The parallels with Anderson are more than formal. Both artists operate as accumulators rather than originators, treating existing material as raw input to be displaced and rebuilt rather than referenced and replicated. Anderson described his own show notes as positioning the collection around making the “familiar transformed and the subtle, magnified,” language that maps directly onto Gibson’s stated approach to sampling: “I only use things that fundamentally jump out as something pure or honest.” Where Fred Again builds tracks by reworking voices found in the world, Anderson builds garments by reworking codes found in the archive. A silk shirt carried embroidery based on a trompe l’oeil scarf motif from the 1979 Dior haute couture. Footwear artisans replicated 19th-century embroidery by hand on a classic suede lace-up. The tuxedo, the show’s protagonist, was reimagined in organza-like fabric printed to appear like tailored wool, its formal identity preserved while its material logic was replaced entirely.

Anderson also noted rave culture as the social force underpinning both the collaboration and the collection’s energy. “Rave culture is starting back up again,” he told the press. “You see it in the suburbs. You see it outside the city. They’re mixing things. They’re playing.” Fred Again represents the current apex of that culture’s creative output: a producer who turned pandemic-era isolation into club music and club music into arena events, without sacrificing the intimacy that made either meaningful.
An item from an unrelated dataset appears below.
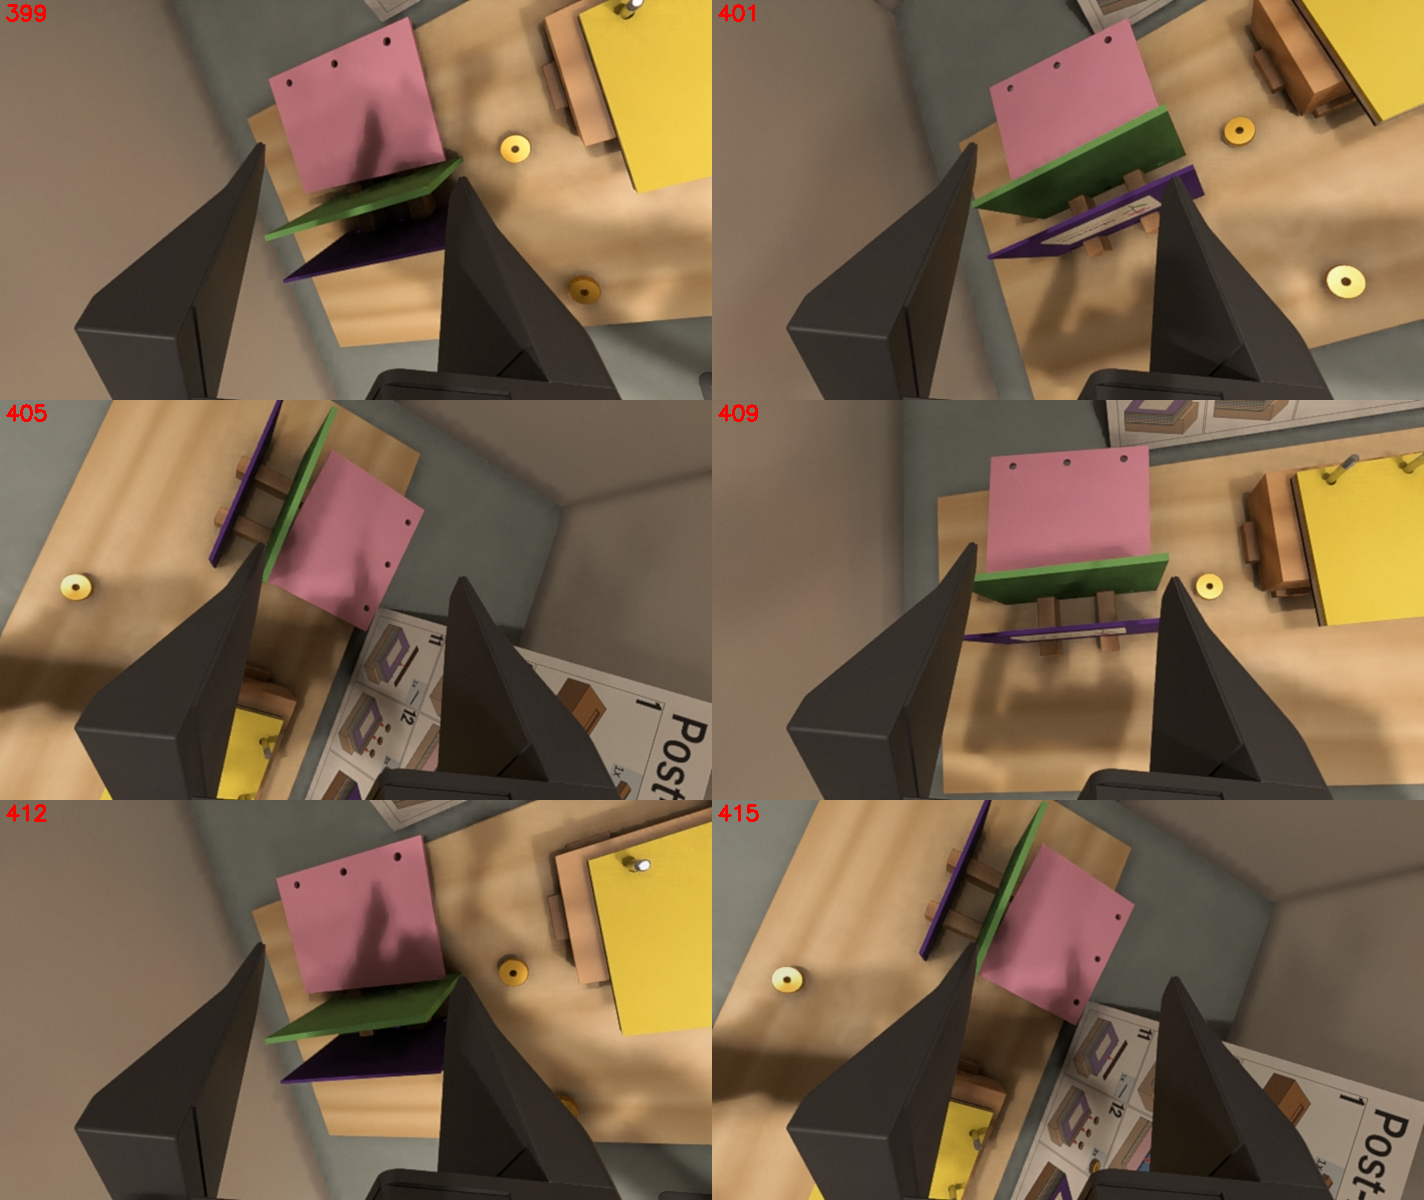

Bringing him into the Musée Nissim de Camondo, a turn-of-the-century house built to mimic 18th-century architecture and currently closed for restoration, was itself a curatorial argument. Anderson described the pairing as “juxtaposing the historic and the contemporary and bringing Fred Again’s music into this typically quiet place.” The venue’s condition, mid-restoration and slightly undone, was the point.